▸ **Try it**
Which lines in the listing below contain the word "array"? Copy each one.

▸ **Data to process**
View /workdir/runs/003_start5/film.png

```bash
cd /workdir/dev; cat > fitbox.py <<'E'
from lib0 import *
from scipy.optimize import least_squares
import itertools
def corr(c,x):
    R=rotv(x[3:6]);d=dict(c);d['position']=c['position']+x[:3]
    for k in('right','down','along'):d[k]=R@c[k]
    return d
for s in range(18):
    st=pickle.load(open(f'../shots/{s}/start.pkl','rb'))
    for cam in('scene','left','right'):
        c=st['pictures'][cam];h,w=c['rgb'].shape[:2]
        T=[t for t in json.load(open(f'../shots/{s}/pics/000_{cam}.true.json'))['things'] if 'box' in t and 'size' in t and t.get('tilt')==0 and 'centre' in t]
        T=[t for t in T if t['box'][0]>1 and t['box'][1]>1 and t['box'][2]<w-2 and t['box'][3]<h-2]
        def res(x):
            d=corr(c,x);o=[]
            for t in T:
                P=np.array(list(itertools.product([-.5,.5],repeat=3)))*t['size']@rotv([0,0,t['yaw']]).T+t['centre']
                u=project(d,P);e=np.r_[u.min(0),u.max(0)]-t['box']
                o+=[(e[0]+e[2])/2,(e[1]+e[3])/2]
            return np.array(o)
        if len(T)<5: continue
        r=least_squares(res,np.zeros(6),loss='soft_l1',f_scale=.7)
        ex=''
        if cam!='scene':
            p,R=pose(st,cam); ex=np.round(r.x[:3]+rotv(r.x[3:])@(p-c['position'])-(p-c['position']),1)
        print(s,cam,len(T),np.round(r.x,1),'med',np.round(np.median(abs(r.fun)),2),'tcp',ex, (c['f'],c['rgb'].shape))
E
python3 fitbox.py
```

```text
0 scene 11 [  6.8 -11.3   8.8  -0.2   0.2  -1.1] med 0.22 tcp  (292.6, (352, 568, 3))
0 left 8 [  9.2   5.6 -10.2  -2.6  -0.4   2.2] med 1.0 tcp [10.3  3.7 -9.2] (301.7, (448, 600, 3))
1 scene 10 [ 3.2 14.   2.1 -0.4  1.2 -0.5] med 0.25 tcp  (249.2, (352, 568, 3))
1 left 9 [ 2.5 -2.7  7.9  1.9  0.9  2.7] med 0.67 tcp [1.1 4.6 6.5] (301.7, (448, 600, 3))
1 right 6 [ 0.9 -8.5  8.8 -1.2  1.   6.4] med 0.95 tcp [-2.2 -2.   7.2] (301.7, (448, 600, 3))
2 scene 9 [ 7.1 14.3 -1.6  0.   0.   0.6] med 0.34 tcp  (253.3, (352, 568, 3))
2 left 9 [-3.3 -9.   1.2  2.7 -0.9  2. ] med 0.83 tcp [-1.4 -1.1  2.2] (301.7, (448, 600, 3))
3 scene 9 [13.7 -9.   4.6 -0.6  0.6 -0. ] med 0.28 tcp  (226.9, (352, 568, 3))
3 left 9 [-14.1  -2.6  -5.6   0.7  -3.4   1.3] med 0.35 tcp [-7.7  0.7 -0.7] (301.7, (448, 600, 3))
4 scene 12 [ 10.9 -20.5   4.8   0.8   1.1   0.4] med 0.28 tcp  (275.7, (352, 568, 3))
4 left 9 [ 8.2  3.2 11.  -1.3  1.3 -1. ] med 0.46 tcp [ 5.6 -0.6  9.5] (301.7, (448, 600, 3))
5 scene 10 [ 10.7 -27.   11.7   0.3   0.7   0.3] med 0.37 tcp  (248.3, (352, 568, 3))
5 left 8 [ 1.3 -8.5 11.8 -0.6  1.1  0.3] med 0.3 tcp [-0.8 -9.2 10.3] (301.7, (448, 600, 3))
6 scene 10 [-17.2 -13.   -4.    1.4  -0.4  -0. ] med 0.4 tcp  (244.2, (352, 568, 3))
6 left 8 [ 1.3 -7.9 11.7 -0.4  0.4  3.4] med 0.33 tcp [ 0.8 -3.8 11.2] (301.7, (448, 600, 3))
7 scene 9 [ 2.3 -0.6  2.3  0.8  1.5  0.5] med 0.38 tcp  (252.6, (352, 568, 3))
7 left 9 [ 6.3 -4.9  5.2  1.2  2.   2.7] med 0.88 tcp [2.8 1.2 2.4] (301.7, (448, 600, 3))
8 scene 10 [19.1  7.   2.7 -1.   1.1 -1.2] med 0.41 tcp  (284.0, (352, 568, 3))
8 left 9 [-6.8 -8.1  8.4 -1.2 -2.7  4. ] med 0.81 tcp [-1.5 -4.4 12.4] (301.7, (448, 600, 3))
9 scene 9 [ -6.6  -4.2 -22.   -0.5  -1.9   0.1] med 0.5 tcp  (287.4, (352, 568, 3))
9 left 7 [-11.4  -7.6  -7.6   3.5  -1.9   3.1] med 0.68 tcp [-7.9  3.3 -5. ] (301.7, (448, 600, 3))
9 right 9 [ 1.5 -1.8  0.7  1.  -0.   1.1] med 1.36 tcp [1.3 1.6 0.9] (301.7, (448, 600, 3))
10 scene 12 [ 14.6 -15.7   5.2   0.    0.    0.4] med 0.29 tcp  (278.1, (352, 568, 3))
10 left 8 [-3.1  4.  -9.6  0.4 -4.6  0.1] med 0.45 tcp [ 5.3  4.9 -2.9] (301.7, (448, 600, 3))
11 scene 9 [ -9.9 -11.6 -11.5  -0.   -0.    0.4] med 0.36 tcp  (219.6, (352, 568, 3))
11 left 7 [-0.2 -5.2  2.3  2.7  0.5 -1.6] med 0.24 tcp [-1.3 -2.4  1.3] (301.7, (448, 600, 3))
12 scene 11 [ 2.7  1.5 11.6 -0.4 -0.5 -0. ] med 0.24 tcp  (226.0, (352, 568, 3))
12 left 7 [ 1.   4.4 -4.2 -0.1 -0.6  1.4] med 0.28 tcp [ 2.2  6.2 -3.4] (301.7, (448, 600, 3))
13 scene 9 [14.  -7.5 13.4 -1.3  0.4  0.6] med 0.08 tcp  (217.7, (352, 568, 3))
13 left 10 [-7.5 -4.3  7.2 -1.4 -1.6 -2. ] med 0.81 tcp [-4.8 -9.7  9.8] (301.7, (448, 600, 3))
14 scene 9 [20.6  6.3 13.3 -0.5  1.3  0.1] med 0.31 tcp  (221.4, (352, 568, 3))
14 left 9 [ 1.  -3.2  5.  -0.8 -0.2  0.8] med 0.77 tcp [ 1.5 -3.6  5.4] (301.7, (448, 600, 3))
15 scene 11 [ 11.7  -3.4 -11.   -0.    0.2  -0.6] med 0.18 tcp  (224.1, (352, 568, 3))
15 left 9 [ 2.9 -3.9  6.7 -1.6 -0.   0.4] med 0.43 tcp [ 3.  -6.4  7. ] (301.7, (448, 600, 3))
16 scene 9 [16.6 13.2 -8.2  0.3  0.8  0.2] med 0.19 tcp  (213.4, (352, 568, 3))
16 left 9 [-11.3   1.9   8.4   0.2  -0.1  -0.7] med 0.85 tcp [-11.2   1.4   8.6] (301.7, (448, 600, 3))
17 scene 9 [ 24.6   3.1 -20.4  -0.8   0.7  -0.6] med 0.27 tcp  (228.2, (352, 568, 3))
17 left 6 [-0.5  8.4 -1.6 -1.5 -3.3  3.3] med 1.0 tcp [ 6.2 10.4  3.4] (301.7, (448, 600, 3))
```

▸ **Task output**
                P=np.array(list(itertools.product([-.5,.5],repeat=3)))*t['size']@rotv([0,0,t['yaw']]).T+t['centre']
            return np.array(o)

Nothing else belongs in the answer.